Die Sicherungsverwahrung alten Stils verwahrt nicht nur Ungeheuer, sie gebiert sie auch. Unser aller Schutz erheischt, dass bestimmte Menschen nicht in Freiheit sein können, weil sie aus Gründen gleich welcher Art zu einem normalen Sozialkontakt nicht dauerhaft fähig sind. Der Schutz vor diesen Menschen erfordert, sie der Freiheit zu berauben, aber nur der. Diese Einschränkung korrespondiert mit der kostenträchtigen Gestaltung des Lebens dieser Individuen. Wobei die Kosten bei wirklicher volkswirtschaftlicher Berechnung nicht hoch sind. Die verhinderten Schäden sind viel teurer und für die Betroffenen bitter. Wenn die Bundesrepublik für das Auslösen von Geiseln Millionenbeträge – mit Dottores Billigung inklusive der Leugnung der Tatsache – übrig hat, dann sind die ersparten fünf Morde und zehn Vergewaltigungen eben auch Millionen wert. Also muss eine Regelung geschaffen werden, die den Menschen mit dem sozialen Defizit ein Leben ermöglicht, in dem sie alles haben können denn die Freiheit.

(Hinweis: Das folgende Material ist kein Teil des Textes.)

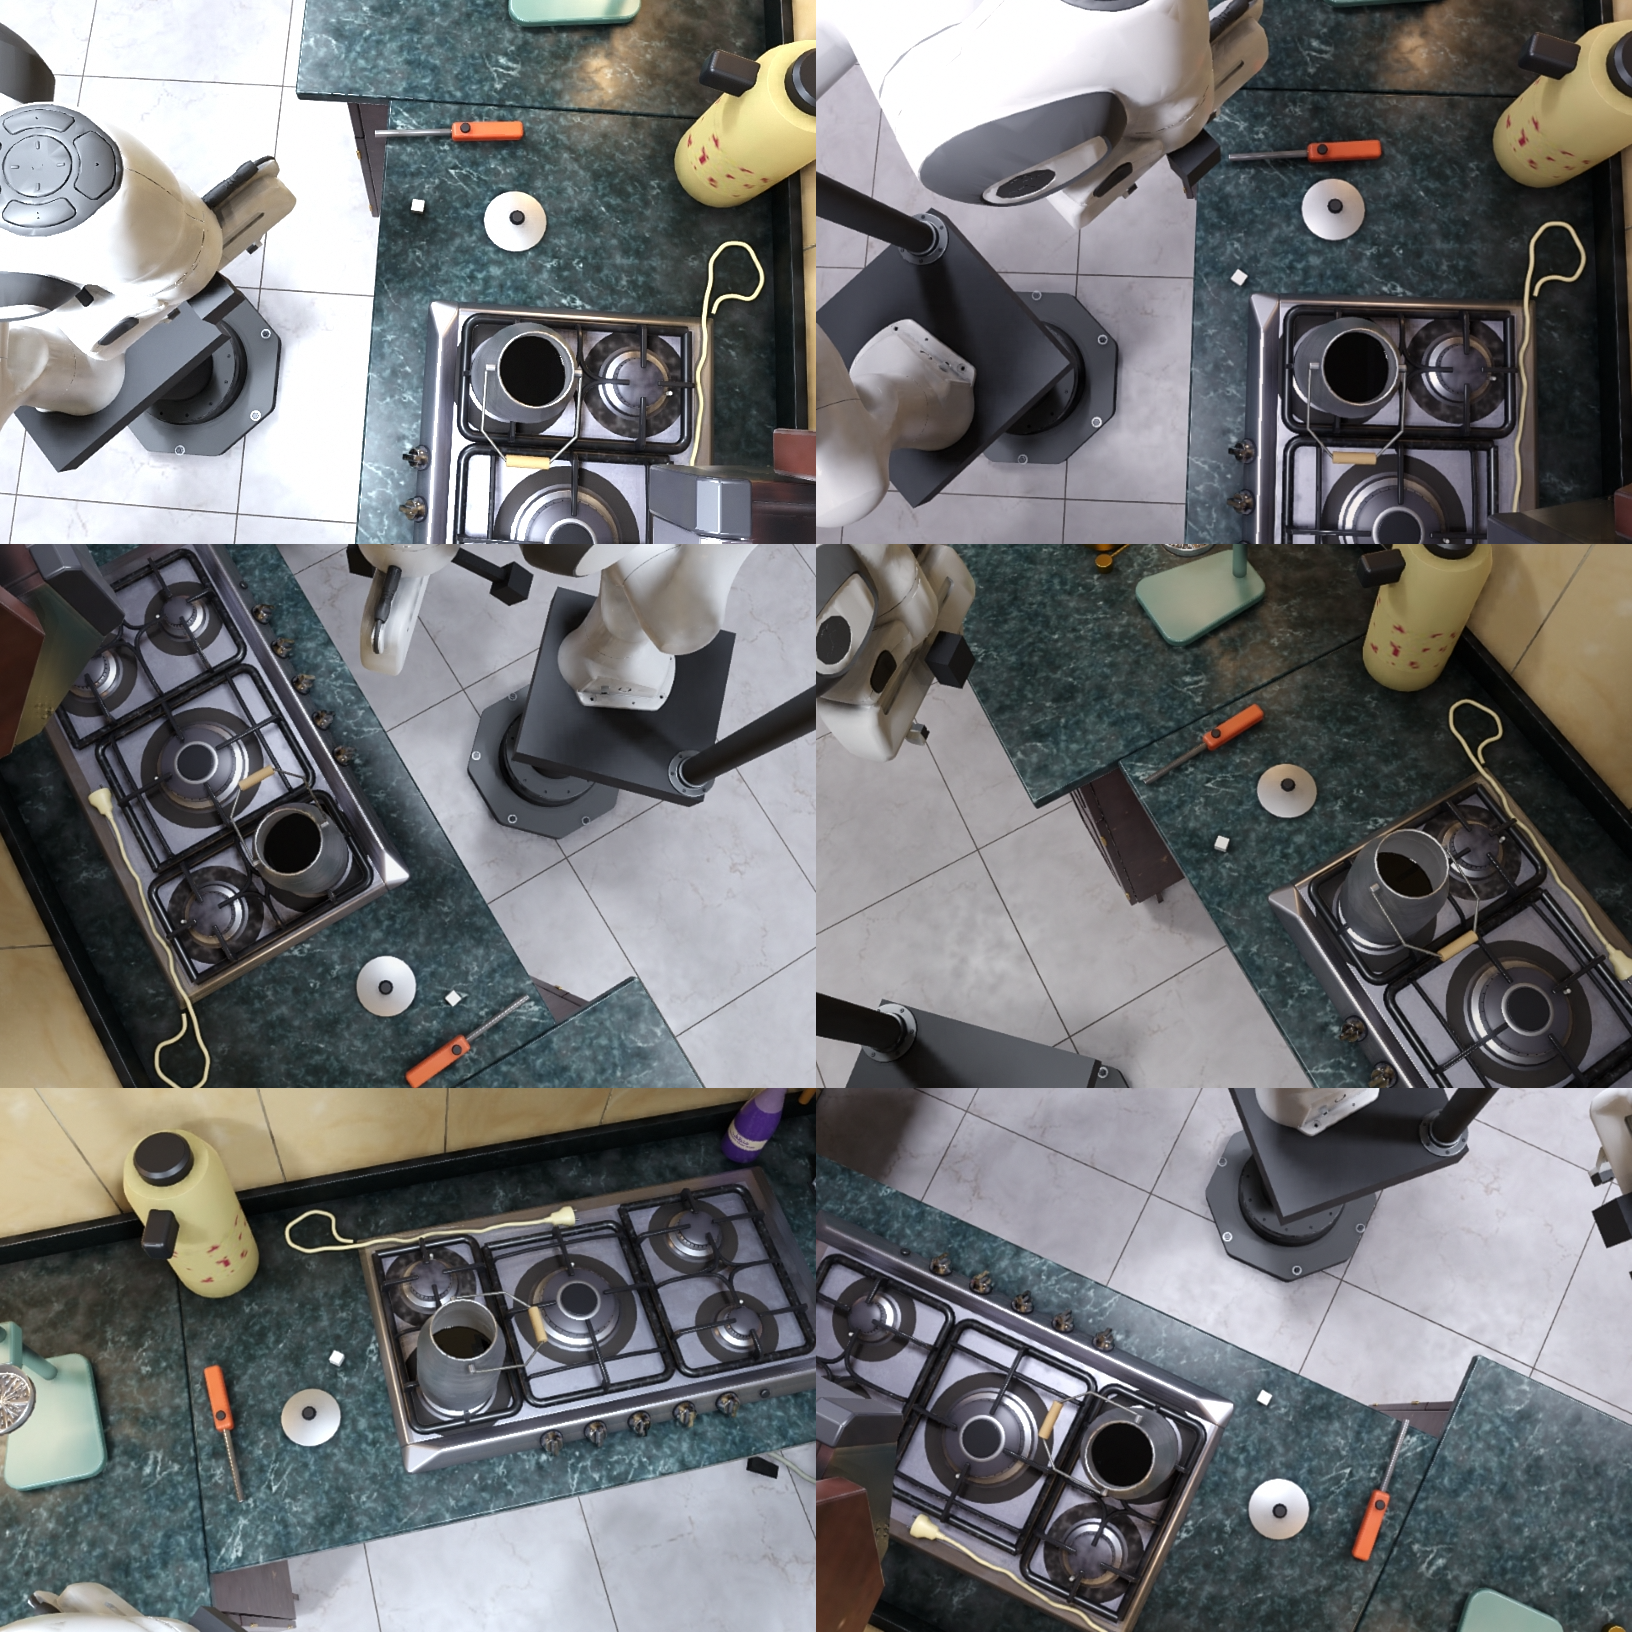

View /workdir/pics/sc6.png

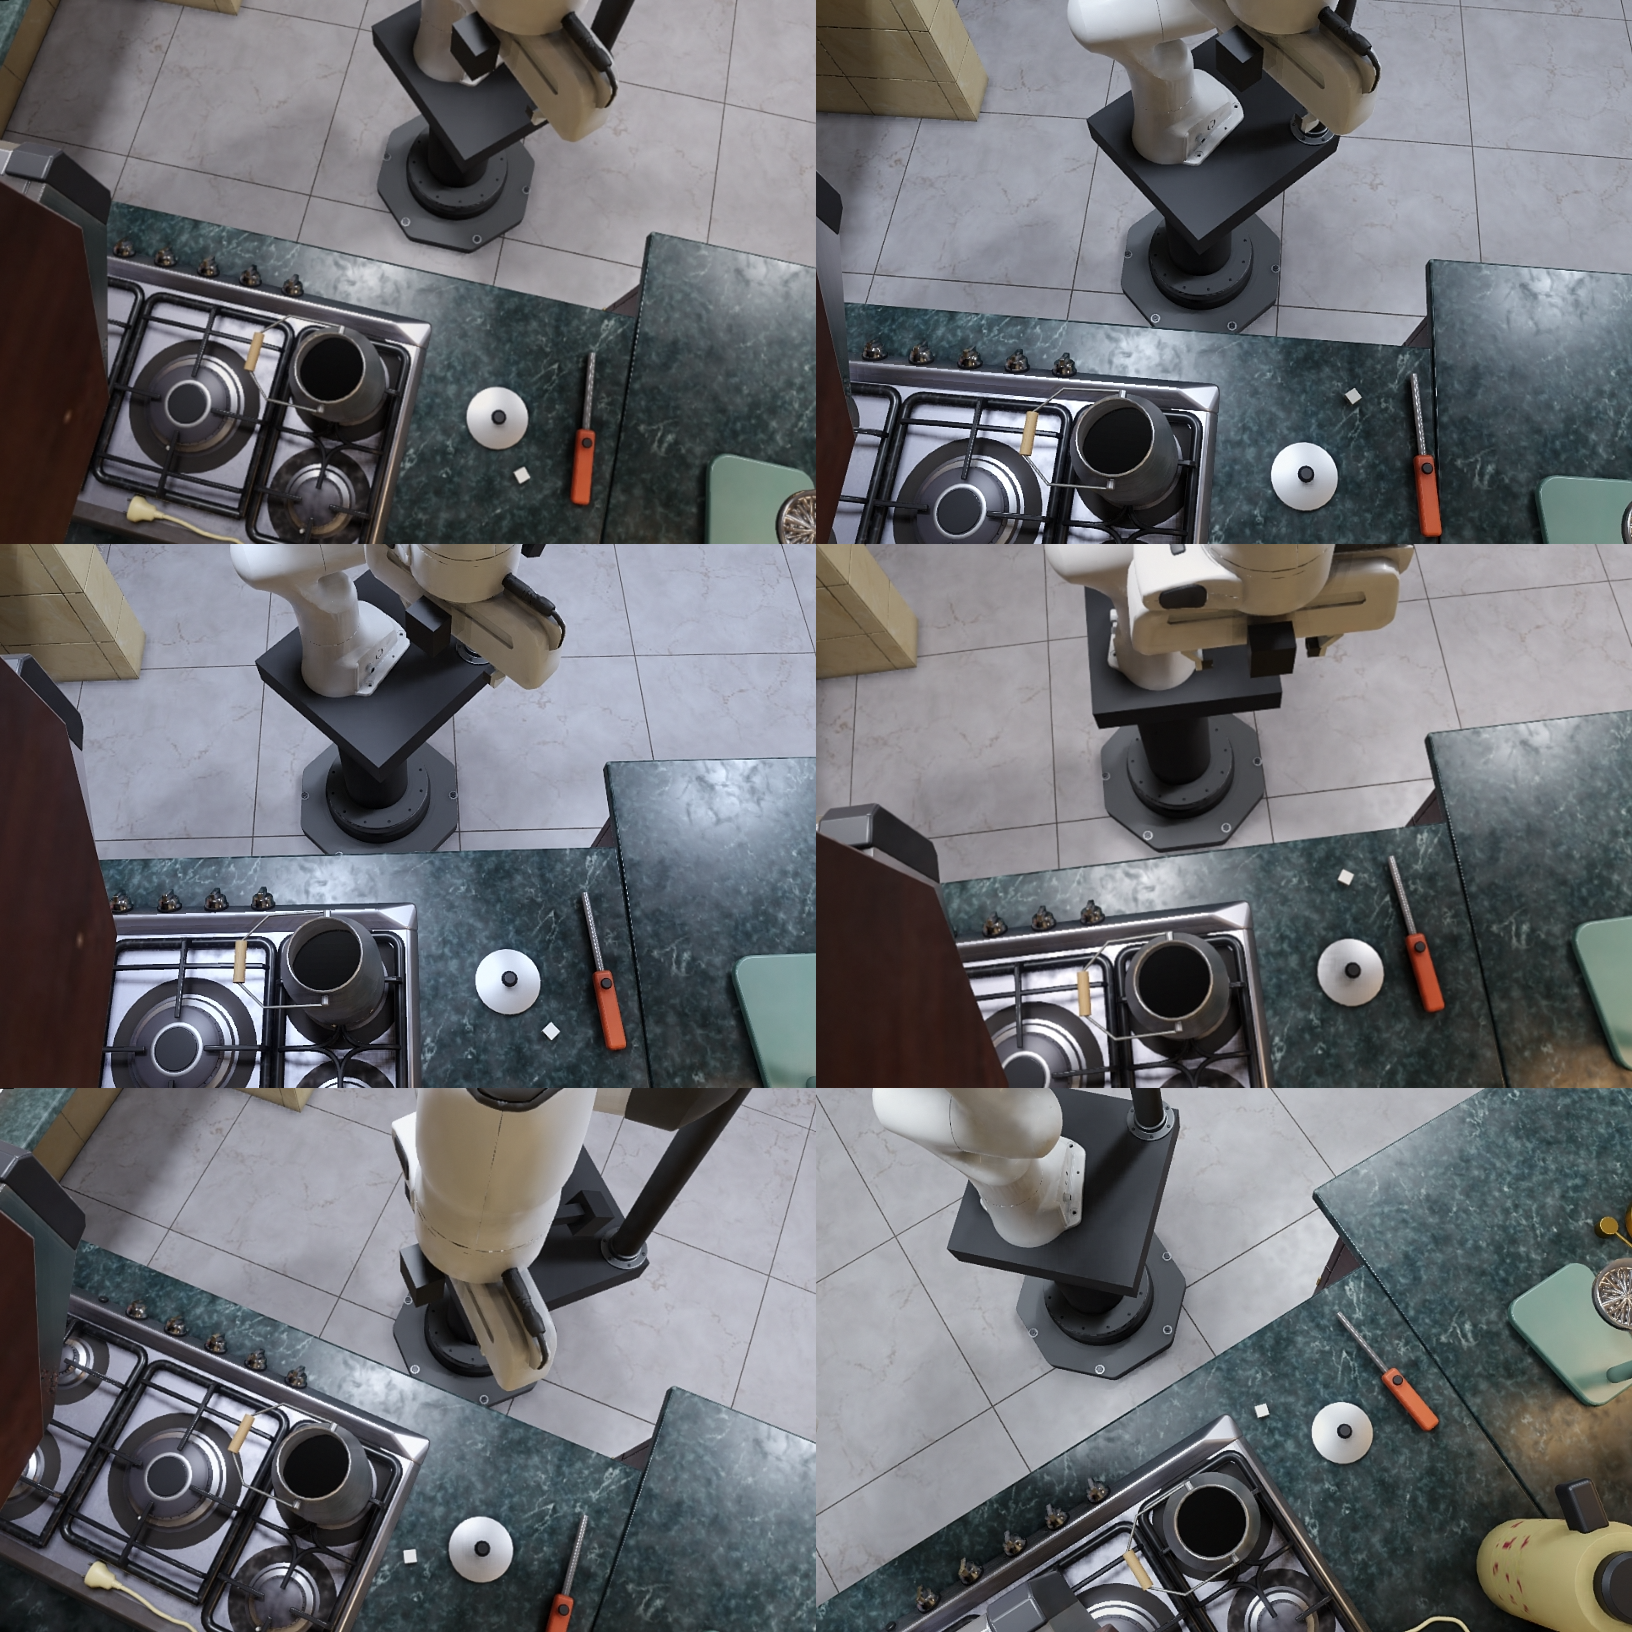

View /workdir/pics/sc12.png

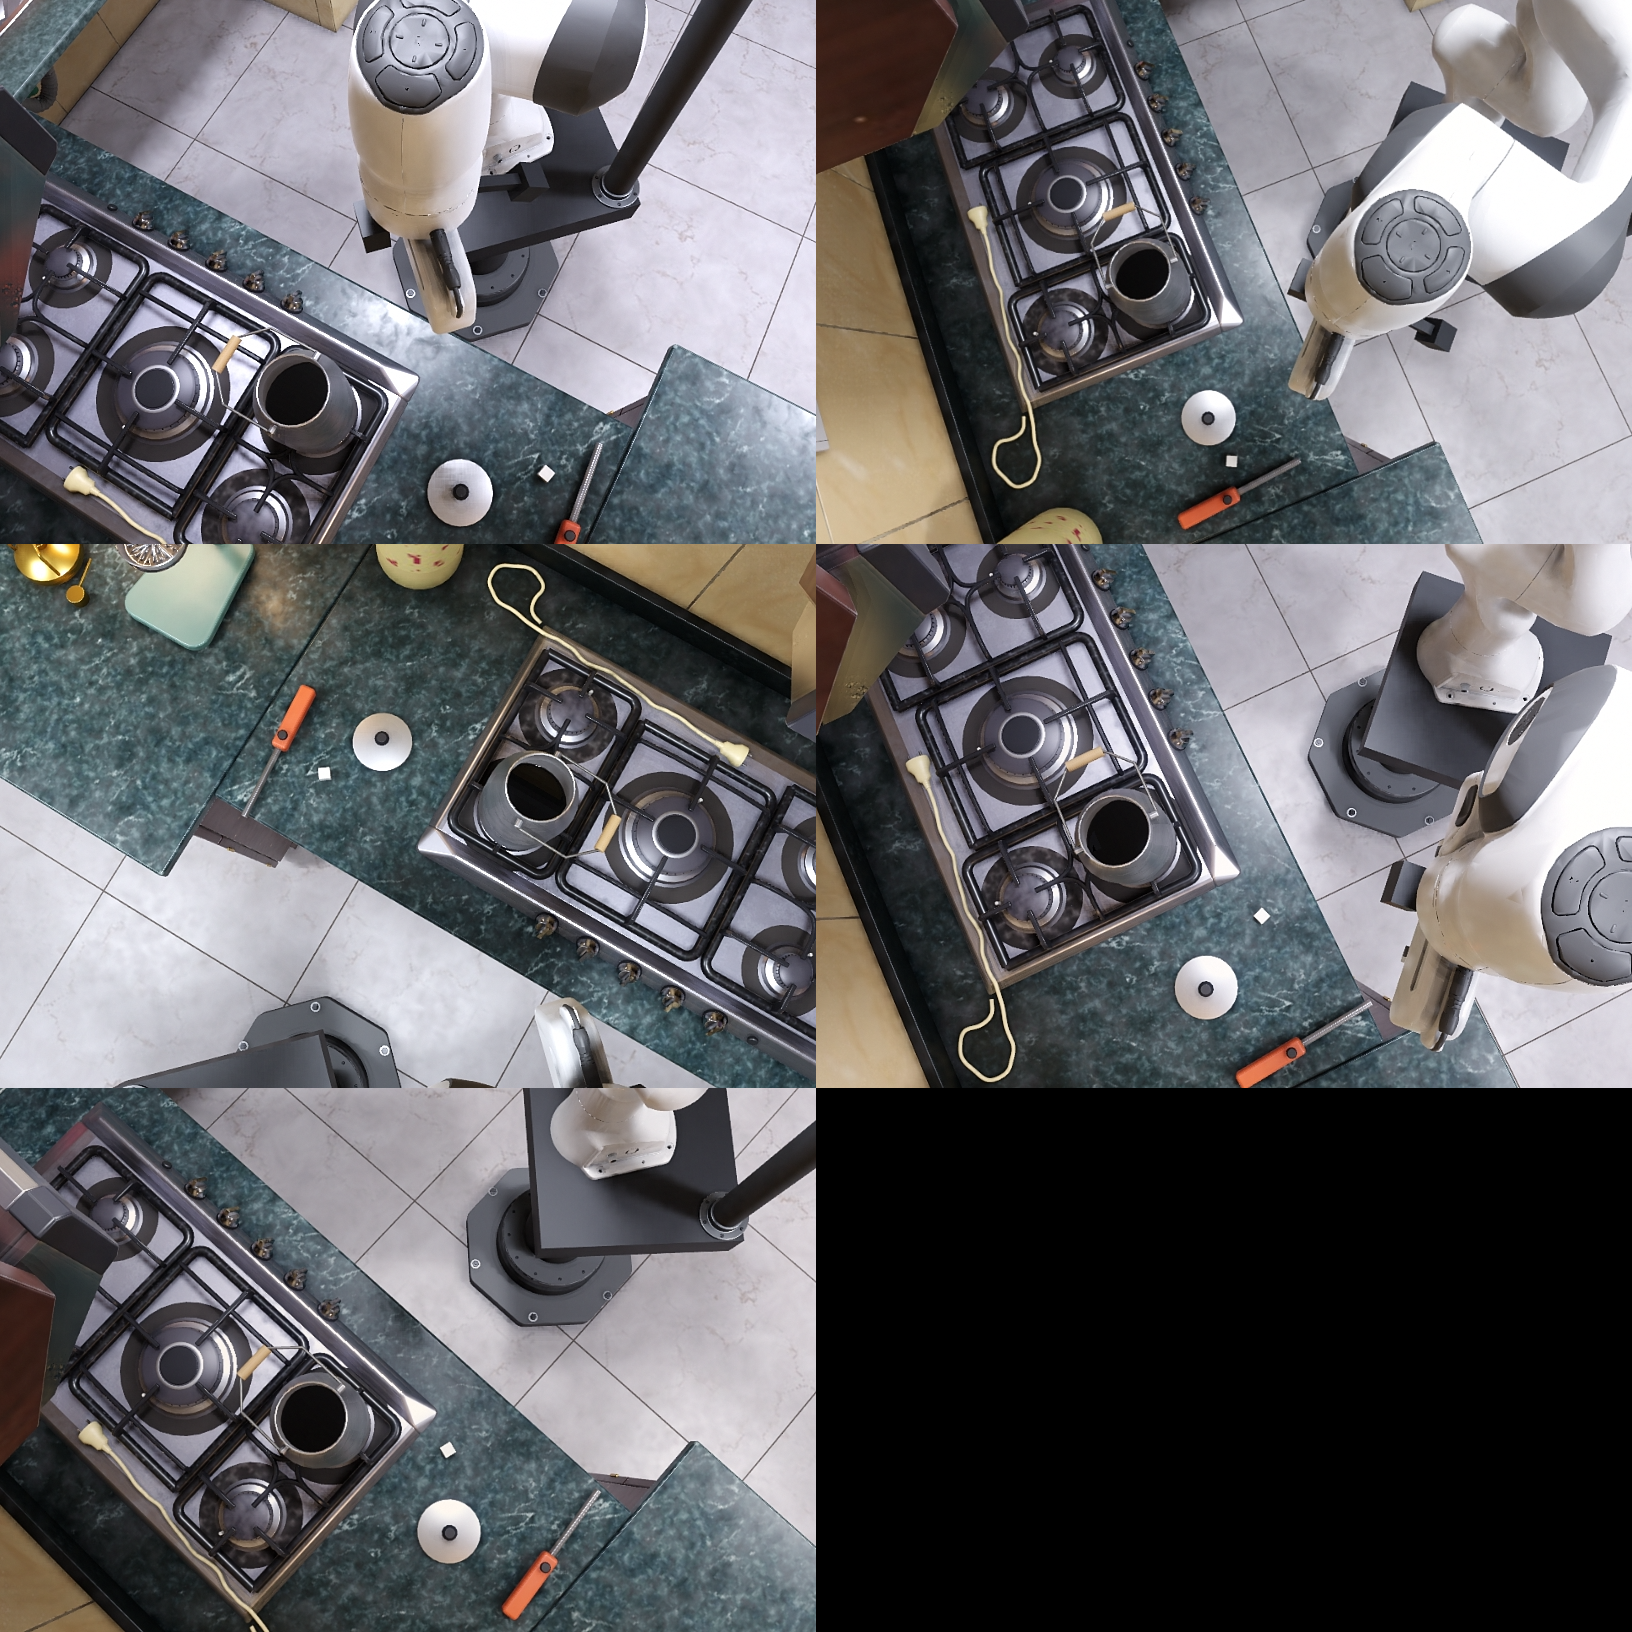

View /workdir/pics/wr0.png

Ob psychische Therapie überhaupt etwas nützt, erscheint Dottore fraglich, der Wolfsmensch ist das beste Beispiel. Prägungen sind so seltsam und fest, dass der Einfluss von Sprache und Sozialumgang im geschützten Bereich allenfalls dämmt.
Für Anna S., der Dottore Einsichten verdankt.